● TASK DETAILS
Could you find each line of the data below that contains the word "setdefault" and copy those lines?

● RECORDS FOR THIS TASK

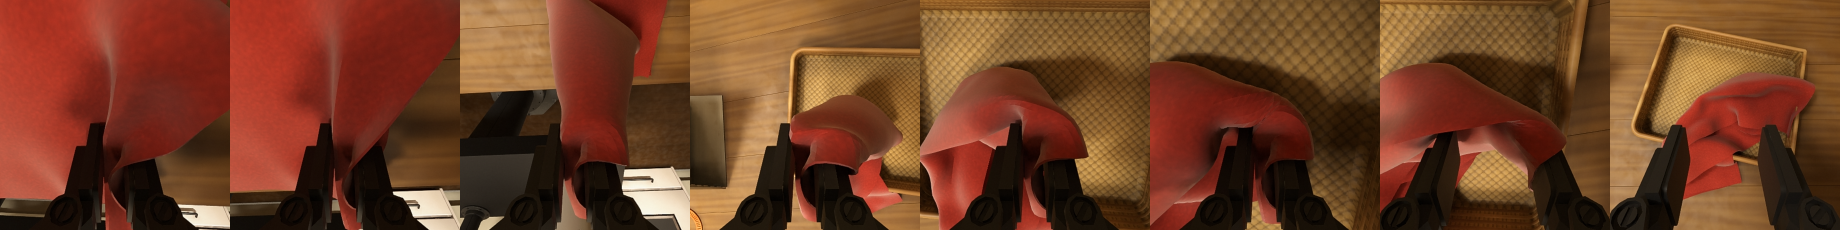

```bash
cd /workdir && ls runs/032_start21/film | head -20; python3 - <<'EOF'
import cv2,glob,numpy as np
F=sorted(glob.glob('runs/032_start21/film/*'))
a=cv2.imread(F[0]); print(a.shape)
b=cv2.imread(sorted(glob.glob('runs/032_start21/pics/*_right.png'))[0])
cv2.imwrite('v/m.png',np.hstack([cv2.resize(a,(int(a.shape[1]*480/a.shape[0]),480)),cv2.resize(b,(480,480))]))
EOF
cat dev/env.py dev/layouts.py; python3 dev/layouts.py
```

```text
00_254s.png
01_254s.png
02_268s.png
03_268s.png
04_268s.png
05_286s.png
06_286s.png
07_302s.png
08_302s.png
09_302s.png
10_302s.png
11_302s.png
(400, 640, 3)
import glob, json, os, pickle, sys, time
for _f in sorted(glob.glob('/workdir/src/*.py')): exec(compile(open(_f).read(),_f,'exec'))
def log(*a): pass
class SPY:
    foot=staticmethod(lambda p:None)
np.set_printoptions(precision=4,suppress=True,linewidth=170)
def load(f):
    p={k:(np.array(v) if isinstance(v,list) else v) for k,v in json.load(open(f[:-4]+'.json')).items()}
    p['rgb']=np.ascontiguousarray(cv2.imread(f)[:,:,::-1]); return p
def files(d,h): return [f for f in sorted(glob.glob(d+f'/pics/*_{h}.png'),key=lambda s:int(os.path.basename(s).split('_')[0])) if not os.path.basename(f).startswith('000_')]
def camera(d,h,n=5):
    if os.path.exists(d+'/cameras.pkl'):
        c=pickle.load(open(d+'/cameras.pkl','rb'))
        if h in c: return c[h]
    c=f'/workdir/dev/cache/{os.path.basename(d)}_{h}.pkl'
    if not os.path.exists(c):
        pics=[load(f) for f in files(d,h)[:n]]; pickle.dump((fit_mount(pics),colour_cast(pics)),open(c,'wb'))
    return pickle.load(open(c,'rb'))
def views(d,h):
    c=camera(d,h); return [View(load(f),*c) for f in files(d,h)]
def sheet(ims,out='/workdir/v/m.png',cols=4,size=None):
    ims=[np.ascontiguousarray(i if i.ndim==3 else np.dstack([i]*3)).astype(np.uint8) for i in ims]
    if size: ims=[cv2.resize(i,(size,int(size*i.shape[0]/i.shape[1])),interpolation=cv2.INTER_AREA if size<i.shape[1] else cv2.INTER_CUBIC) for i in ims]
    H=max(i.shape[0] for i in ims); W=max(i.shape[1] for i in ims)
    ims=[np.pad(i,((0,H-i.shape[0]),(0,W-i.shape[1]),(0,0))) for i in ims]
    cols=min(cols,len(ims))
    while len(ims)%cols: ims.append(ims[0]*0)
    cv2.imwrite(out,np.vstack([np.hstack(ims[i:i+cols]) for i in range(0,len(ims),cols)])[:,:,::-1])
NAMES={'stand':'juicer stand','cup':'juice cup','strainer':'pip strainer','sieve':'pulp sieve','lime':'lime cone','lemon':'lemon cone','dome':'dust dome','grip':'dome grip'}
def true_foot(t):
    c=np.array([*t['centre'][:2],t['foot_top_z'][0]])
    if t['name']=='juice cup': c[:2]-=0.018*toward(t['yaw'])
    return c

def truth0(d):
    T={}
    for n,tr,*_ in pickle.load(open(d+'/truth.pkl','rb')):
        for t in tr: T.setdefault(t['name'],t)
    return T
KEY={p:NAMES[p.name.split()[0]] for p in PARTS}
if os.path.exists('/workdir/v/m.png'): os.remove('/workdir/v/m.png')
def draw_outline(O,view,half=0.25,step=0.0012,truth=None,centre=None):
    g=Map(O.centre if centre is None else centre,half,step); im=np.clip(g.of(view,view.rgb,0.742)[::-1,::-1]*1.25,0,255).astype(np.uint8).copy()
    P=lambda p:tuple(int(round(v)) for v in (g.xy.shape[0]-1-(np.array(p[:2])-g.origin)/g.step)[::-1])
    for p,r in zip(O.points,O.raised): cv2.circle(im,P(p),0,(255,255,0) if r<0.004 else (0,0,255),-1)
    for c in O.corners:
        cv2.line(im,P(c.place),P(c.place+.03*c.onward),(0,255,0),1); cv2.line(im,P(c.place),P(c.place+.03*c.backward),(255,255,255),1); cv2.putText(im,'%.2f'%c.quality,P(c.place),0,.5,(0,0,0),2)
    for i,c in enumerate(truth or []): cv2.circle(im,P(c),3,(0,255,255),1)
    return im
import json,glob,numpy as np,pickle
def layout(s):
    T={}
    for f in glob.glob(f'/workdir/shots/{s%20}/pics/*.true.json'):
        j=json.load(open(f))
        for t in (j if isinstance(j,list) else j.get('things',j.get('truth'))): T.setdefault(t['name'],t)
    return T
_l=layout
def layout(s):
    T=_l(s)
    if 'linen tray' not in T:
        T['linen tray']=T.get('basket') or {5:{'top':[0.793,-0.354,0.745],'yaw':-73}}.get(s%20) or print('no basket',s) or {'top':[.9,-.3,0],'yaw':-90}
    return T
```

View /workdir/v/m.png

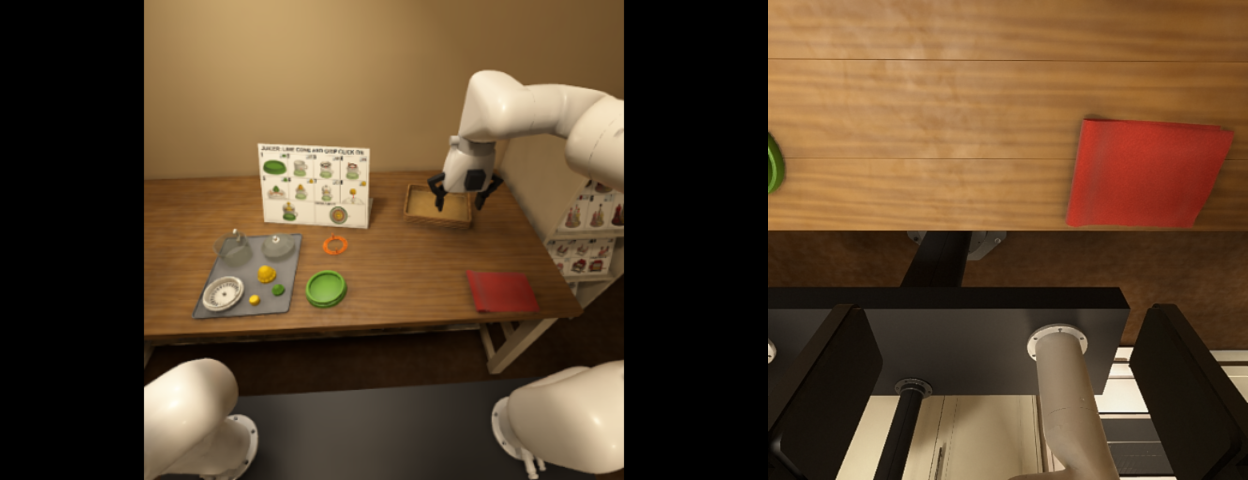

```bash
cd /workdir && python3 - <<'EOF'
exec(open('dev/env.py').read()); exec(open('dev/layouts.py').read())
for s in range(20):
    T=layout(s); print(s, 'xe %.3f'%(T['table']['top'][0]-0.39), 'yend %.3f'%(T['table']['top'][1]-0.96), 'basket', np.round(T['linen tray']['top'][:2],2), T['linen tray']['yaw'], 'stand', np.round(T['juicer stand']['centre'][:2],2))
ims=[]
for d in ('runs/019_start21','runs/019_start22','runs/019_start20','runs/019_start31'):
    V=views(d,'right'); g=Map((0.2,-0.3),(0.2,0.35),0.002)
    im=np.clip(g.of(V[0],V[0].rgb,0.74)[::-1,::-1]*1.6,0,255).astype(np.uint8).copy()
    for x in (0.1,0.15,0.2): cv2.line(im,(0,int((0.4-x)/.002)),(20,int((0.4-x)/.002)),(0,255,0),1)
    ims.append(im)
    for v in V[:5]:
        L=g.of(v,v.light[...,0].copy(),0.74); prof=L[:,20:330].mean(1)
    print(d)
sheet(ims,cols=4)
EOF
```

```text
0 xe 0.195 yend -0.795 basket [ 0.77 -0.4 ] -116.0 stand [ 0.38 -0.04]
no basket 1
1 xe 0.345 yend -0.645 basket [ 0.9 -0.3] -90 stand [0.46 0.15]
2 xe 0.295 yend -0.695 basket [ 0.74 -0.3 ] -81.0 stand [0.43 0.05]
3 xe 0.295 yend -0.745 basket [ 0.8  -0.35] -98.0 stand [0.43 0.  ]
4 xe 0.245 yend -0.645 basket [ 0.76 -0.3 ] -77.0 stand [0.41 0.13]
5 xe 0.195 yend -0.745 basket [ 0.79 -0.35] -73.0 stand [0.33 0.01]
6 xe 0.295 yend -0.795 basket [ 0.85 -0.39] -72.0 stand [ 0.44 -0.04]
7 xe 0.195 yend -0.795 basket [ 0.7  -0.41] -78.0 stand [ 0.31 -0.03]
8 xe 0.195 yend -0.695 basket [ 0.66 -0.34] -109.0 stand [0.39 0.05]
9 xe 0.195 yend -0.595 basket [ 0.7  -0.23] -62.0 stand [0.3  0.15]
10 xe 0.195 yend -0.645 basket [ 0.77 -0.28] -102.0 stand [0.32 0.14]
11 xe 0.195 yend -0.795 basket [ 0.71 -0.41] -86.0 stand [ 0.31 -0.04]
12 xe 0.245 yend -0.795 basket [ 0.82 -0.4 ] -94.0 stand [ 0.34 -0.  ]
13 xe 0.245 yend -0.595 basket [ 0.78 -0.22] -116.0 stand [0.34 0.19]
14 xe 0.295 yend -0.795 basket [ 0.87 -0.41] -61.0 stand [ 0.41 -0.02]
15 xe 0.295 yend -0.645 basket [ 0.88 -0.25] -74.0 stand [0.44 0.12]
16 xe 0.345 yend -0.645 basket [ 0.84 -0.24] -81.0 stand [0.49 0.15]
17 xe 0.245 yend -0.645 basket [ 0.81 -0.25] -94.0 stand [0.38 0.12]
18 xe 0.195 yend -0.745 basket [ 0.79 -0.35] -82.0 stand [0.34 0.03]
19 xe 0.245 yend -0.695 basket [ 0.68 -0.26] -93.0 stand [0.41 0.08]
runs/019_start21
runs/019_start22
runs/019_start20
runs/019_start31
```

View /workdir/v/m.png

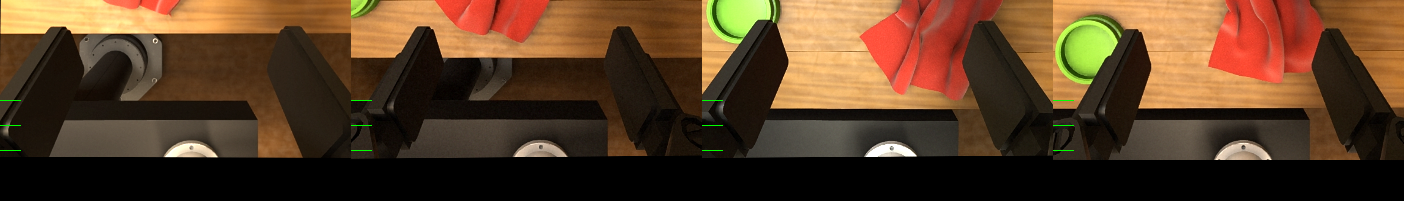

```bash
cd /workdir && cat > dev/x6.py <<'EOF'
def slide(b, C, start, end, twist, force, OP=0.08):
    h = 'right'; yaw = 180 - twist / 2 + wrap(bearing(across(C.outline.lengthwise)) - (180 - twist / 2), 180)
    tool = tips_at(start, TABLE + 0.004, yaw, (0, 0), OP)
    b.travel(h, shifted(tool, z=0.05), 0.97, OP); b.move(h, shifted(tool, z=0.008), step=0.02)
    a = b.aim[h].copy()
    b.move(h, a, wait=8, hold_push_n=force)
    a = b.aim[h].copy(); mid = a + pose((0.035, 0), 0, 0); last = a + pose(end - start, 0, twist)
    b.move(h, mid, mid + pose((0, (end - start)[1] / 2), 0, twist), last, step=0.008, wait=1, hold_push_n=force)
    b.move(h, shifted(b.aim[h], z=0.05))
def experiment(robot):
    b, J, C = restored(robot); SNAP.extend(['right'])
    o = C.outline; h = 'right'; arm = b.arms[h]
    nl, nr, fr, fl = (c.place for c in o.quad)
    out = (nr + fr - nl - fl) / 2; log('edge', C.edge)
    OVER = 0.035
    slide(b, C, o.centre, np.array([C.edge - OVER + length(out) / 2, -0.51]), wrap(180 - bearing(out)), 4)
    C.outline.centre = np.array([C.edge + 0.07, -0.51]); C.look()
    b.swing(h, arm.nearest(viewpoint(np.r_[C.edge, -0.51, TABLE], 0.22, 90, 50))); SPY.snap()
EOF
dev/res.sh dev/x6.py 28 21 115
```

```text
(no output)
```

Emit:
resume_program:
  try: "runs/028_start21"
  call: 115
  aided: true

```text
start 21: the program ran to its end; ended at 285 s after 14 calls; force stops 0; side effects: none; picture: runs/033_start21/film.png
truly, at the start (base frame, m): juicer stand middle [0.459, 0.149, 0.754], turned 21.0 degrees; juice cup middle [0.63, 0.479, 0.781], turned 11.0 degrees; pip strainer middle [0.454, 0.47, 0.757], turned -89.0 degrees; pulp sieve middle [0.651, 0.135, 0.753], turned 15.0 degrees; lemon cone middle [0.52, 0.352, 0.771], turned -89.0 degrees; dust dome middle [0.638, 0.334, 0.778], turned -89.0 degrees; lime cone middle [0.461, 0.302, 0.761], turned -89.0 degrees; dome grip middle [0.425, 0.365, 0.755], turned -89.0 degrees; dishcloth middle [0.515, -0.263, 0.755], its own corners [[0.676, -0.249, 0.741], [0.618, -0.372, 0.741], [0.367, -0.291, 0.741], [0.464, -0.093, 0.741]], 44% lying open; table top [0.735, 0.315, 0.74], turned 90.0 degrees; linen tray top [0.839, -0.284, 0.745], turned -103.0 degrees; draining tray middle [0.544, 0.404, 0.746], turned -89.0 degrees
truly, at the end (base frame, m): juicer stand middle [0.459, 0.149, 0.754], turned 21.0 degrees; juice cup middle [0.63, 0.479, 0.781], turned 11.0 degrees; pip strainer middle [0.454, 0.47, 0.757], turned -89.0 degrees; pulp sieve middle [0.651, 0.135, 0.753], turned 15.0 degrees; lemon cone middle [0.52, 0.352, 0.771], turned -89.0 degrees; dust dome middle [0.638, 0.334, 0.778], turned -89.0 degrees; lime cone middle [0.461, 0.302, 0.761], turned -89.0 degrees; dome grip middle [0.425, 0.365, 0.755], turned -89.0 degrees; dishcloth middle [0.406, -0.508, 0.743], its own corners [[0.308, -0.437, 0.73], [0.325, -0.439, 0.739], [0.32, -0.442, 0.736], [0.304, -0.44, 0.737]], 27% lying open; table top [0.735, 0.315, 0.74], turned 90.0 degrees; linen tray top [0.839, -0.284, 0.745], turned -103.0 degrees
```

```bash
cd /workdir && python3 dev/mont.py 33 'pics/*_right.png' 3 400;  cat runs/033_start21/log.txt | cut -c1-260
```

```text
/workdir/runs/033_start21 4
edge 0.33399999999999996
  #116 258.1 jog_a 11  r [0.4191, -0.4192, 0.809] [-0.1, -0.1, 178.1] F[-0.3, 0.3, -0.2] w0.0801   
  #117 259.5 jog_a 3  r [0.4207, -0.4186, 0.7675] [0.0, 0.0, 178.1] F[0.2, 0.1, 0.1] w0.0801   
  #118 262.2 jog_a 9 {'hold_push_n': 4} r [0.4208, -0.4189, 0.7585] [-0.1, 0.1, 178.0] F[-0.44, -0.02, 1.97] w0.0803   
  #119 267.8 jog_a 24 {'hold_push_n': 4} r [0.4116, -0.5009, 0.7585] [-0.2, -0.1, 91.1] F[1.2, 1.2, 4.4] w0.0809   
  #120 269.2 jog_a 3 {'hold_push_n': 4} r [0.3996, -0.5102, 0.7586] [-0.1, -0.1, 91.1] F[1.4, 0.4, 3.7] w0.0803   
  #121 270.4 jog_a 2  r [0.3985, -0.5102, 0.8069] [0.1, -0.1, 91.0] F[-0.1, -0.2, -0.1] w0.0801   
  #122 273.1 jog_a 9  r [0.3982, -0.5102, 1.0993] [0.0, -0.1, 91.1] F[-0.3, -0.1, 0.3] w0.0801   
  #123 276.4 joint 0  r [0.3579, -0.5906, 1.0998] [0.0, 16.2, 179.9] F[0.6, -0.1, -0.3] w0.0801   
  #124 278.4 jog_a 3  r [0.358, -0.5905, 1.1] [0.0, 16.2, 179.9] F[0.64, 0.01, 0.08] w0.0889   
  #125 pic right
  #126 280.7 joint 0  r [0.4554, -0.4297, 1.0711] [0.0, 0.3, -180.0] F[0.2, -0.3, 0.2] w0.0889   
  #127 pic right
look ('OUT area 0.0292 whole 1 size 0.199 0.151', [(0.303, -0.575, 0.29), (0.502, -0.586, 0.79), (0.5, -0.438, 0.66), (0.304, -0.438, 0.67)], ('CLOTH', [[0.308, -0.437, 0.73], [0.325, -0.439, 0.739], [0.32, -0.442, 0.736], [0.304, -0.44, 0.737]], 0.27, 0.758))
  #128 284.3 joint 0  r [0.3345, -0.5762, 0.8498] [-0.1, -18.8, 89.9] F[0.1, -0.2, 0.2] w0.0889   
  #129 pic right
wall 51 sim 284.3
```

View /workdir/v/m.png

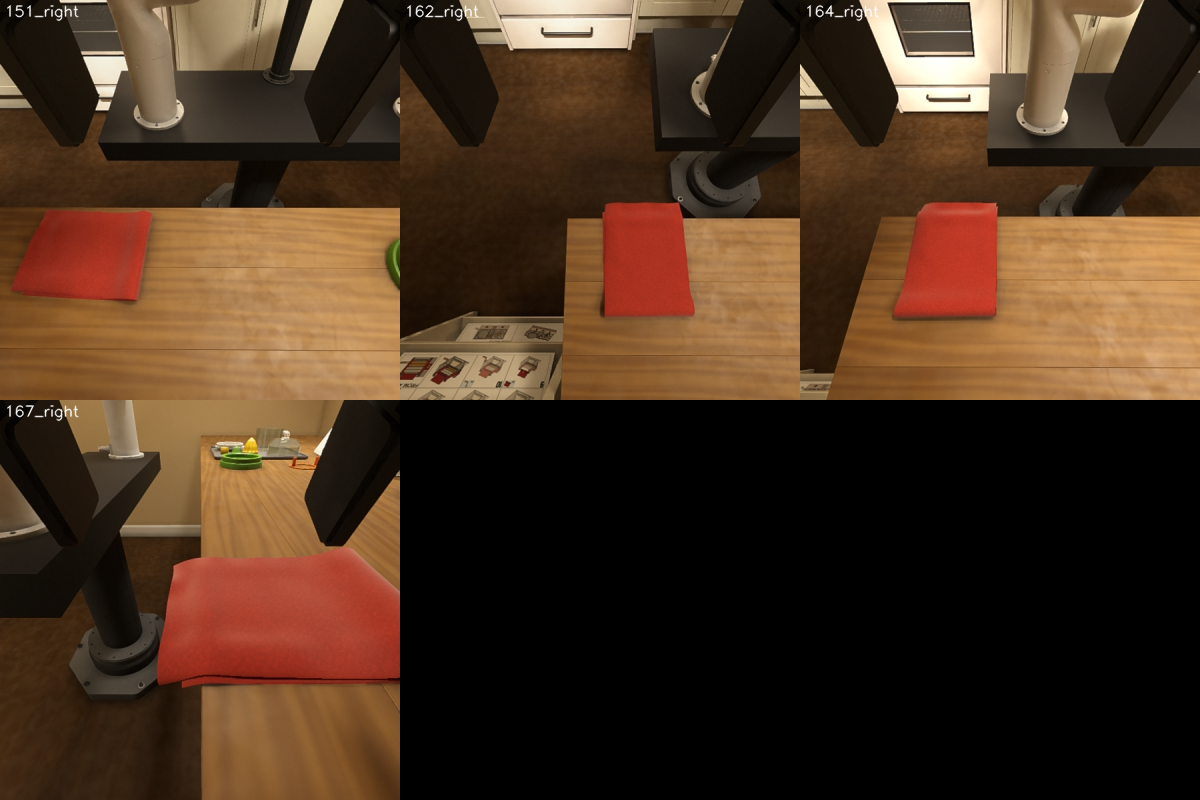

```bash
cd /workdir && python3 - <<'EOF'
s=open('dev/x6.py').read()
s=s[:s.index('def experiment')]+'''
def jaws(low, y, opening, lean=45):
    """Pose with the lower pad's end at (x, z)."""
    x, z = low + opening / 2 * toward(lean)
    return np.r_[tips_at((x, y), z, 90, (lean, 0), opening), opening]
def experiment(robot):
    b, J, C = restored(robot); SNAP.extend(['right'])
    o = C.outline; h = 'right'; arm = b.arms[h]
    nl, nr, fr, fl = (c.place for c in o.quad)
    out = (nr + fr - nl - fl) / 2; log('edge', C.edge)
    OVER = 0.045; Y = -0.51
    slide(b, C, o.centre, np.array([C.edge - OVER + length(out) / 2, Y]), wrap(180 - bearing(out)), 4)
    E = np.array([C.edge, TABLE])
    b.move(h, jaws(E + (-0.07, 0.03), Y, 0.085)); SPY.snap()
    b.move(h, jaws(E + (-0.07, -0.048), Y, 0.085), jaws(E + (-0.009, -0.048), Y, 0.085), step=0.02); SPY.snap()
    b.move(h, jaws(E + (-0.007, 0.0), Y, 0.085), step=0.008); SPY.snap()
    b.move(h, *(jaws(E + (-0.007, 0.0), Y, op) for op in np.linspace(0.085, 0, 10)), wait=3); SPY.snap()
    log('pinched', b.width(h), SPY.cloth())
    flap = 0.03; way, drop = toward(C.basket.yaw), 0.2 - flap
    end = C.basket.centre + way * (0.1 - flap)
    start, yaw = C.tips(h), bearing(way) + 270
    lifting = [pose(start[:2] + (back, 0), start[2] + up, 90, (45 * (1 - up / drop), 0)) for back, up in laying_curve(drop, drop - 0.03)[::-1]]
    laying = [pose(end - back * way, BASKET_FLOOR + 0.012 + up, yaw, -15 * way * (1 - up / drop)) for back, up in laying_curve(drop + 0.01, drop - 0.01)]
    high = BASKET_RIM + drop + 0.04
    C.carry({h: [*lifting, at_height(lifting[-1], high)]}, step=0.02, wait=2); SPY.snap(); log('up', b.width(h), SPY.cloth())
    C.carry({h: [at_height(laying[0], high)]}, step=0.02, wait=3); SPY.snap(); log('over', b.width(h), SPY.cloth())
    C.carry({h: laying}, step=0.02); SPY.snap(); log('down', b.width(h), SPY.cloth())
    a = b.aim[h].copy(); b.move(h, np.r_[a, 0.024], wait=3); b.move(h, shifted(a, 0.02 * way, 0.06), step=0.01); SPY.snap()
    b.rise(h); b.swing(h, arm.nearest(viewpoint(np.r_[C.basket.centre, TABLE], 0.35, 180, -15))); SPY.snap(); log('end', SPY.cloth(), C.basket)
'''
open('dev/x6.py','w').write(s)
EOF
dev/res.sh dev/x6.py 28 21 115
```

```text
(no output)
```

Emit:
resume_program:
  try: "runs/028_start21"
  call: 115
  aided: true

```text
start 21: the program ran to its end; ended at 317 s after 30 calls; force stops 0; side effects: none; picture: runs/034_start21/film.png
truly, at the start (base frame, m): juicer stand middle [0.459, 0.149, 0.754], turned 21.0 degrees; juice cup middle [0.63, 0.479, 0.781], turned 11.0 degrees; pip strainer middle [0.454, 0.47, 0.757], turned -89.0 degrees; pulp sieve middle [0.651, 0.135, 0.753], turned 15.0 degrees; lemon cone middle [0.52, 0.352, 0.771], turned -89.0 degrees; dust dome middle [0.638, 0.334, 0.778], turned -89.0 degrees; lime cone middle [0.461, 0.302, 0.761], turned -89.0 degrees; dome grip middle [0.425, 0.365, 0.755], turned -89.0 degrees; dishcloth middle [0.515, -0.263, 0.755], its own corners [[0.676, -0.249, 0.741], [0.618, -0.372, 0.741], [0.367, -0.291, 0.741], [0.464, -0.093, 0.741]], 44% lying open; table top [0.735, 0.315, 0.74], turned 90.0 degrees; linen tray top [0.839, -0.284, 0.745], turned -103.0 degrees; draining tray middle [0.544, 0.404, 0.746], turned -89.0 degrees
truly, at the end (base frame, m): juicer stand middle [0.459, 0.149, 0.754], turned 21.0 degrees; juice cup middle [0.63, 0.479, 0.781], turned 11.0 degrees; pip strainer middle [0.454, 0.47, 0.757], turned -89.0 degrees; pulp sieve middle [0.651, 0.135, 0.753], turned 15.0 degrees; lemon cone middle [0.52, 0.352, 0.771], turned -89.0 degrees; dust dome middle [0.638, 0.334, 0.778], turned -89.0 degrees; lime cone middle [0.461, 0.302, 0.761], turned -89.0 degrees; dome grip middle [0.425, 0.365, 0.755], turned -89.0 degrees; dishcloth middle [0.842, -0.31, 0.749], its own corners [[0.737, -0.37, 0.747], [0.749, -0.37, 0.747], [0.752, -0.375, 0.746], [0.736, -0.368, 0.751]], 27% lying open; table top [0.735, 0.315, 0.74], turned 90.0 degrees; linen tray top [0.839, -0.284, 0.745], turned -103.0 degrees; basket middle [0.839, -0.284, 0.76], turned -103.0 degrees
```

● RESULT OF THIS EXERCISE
        for t in tr: T.setdefault(t['name'],t)
        for t in (j if isinstance(j,list) else j.get('things',j.get('truth'))): T.setdefault(t['name'],t)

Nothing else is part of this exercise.